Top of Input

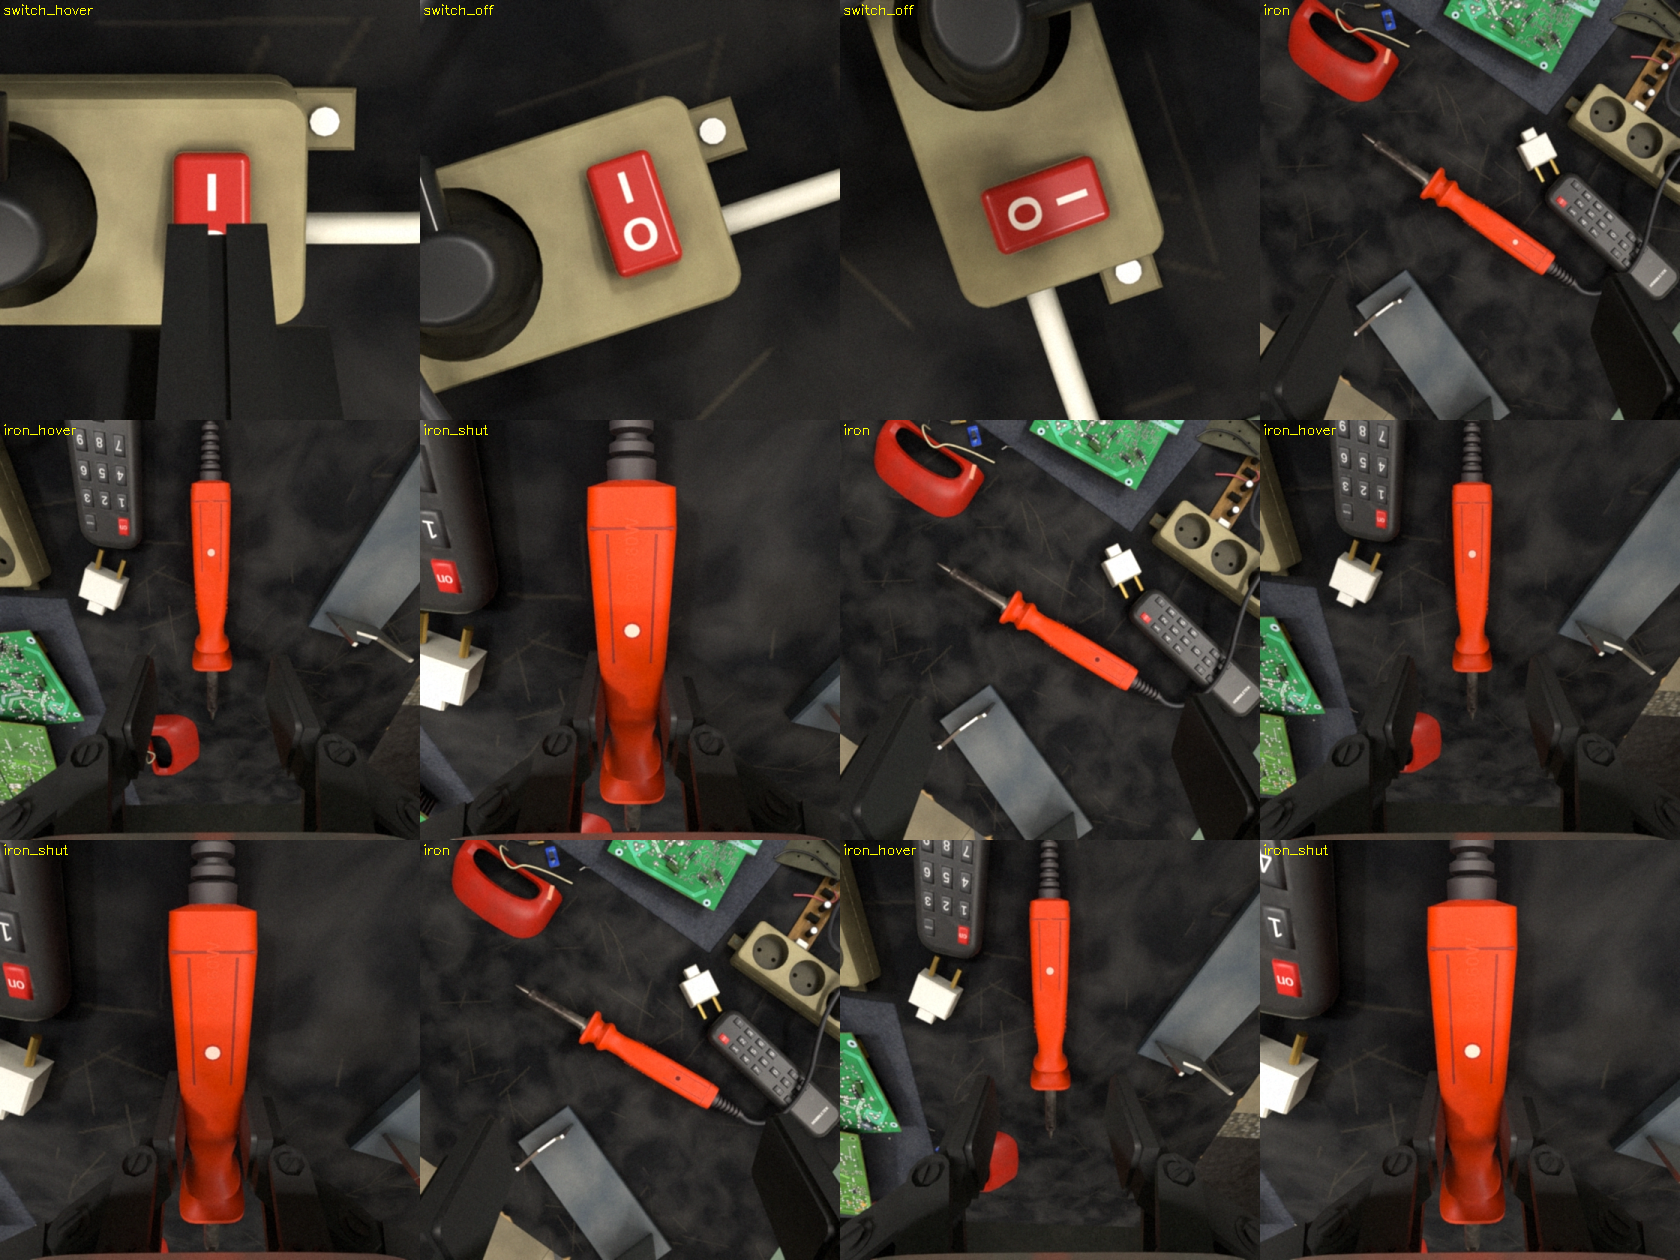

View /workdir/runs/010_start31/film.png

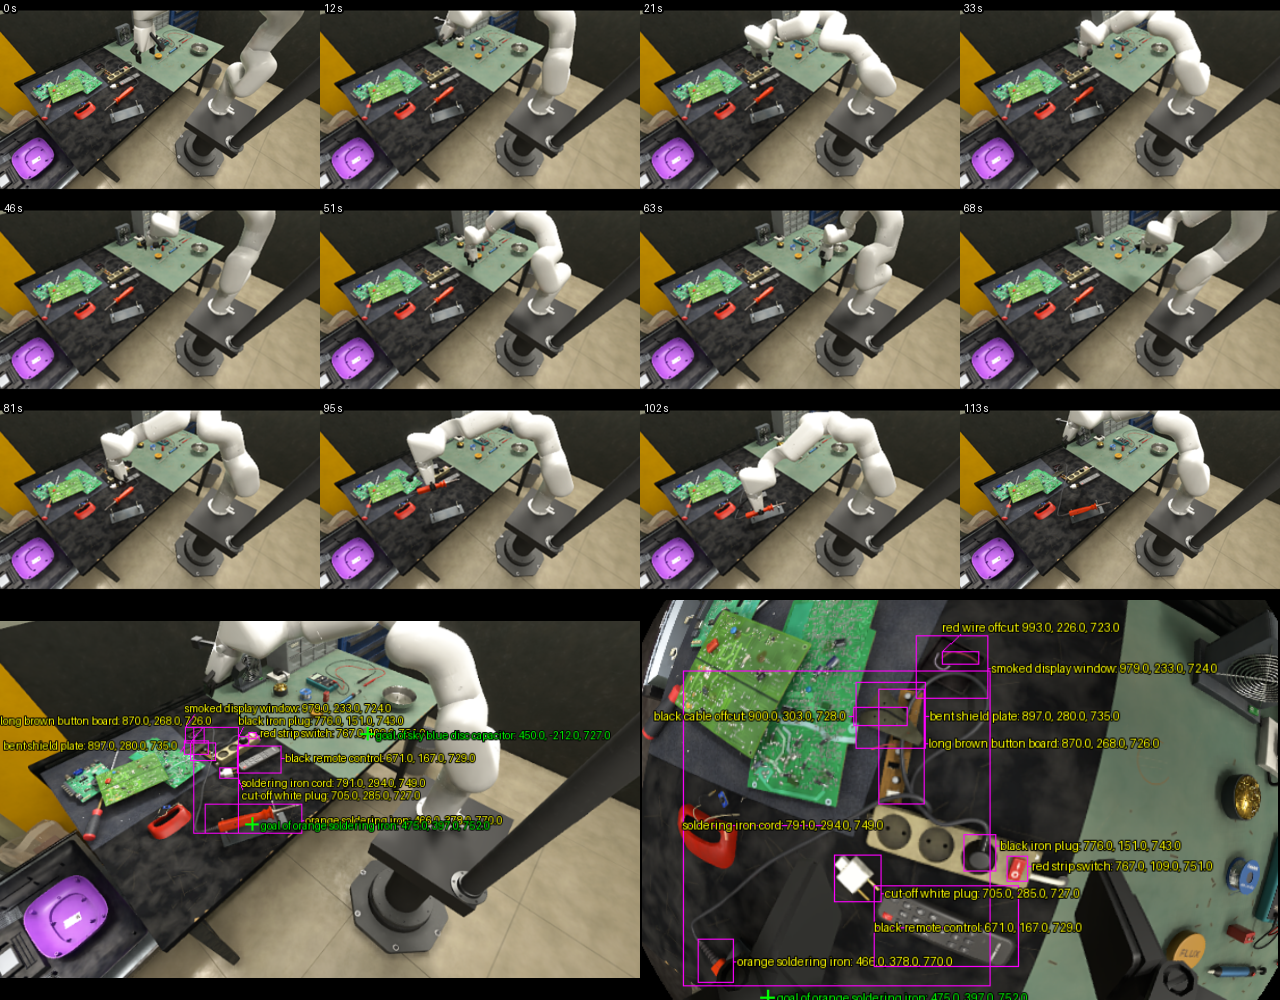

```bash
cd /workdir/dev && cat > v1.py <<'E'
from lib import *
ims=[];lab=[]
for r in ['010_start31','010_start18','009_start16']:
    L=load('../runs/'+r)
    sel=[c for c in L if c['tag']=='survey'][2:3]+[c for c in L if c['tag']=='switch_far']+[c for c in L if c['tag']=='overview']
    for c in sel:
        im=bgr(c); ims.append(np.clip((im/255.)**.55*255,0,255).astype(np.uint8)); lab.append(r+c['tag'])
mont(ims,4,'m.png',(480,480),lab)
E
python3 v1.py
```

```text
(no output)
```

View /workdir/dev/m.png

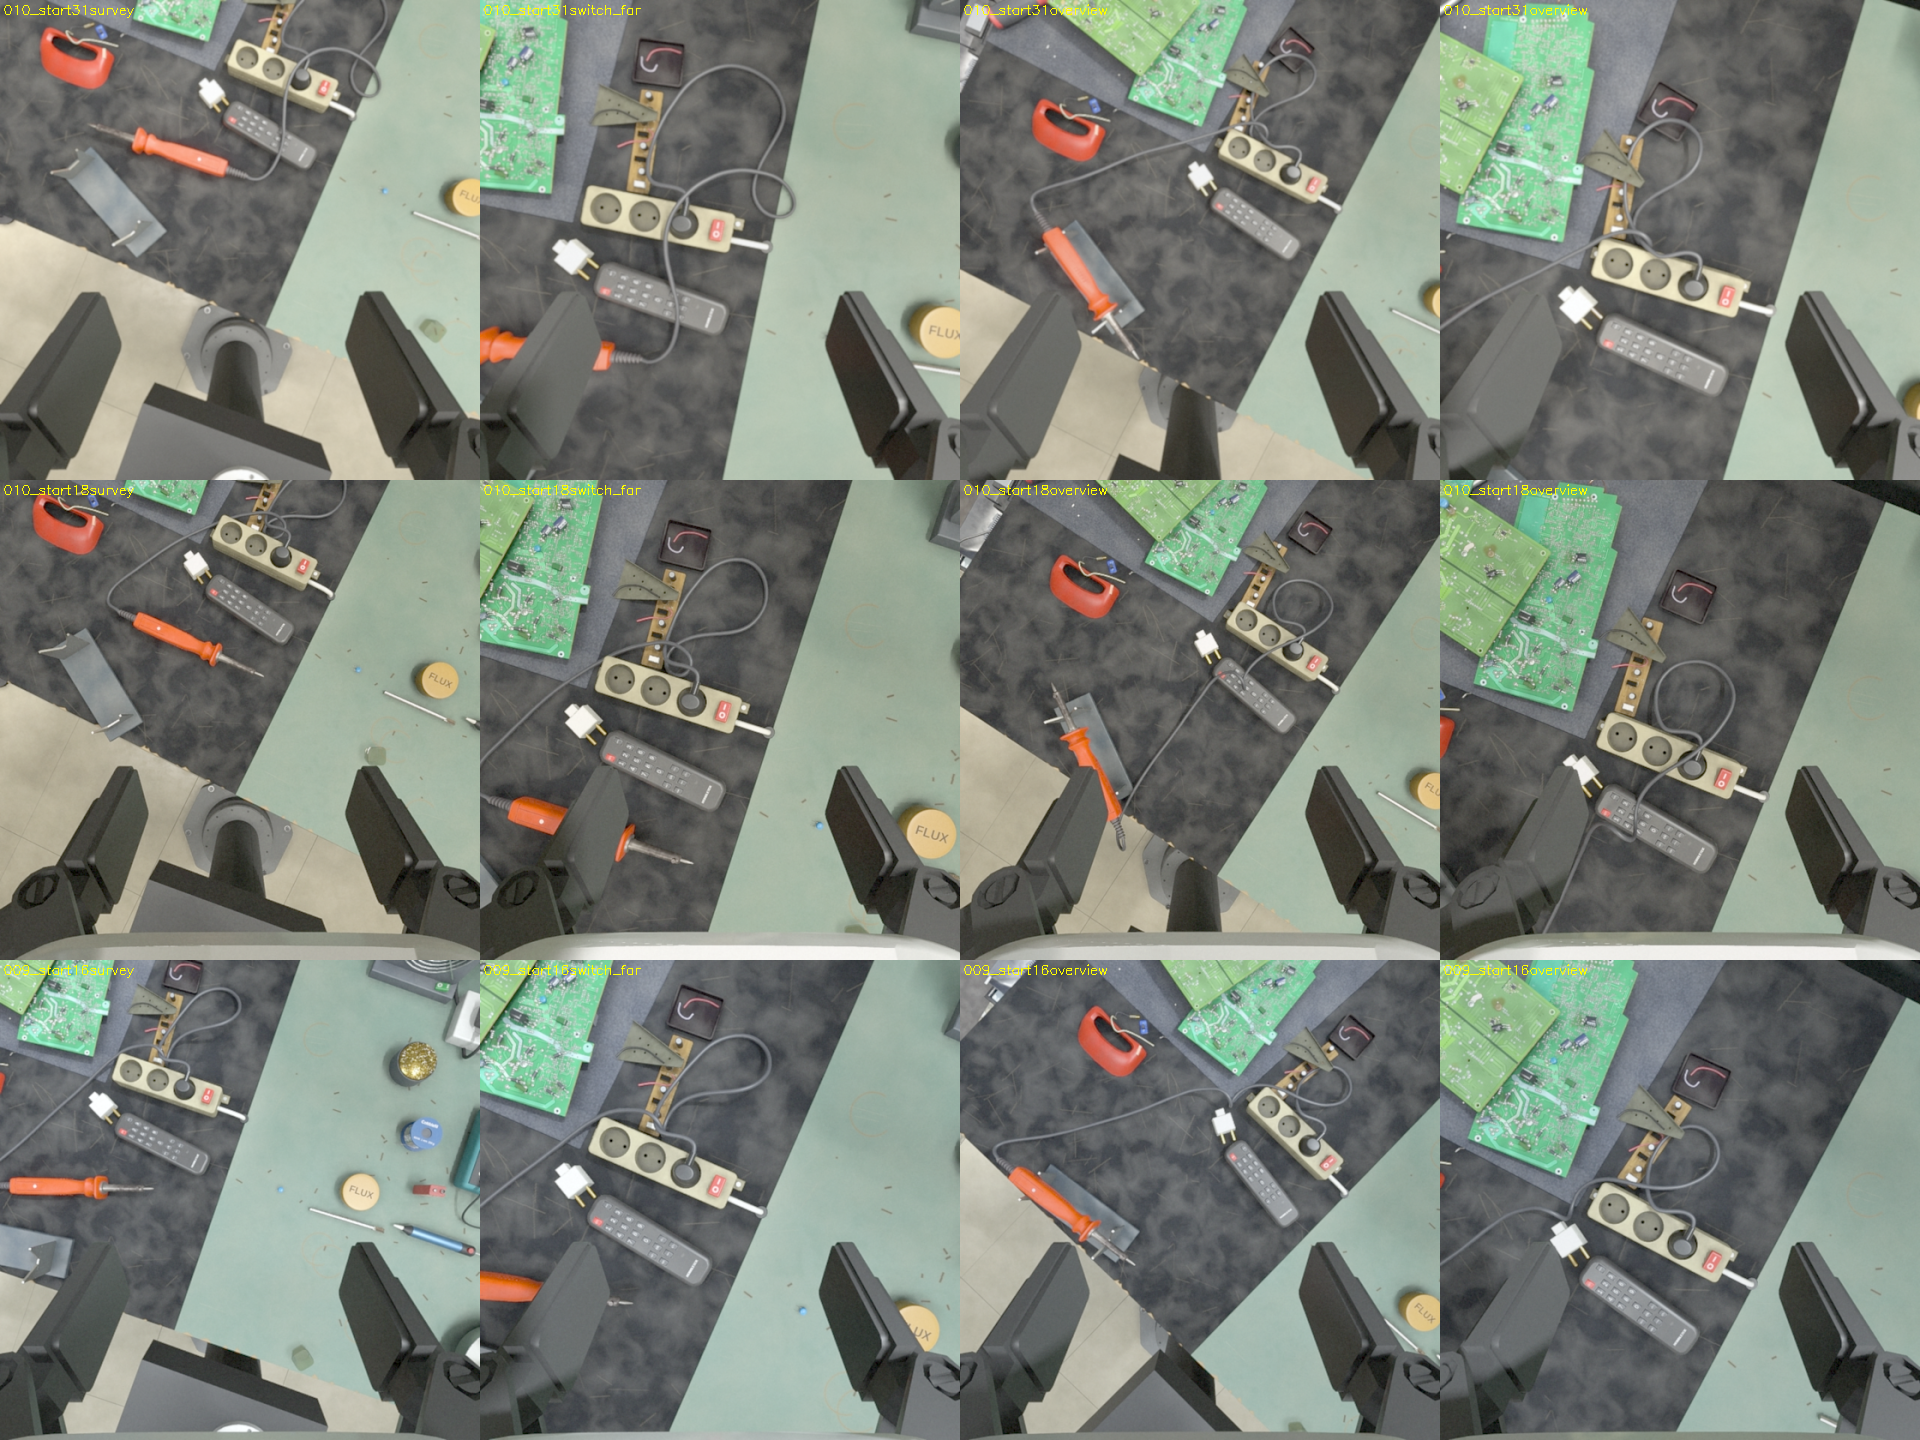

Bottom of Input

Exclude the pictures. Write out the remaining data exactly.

View /workdir/runs/010_start31/film.png


```bash
cd /workdir/dev && cat > v1.py <<'E'
from lib import *
ims=[];lab=[]
for r in ['010_start31','010_start18','009_start16']:
    L=load('../runs/'+r)
    sel=[c for c in L if c['tag']=='survey'][2:3]+[c for c in L if c['tag']=='switch_far']+[c for c in L if c['tag']=='overview']
    for c in sel:
        im=bgr(c); ims.append(np.clip((im/255.)**.55*255,0,255).astype(np.uint8)); lab.append(r+c['tag'])
mont(ims,4,'m.png',(480,480),lab)
E
python3 v1.py
```

```text
(no output)
```

View /workdir/dev/m.png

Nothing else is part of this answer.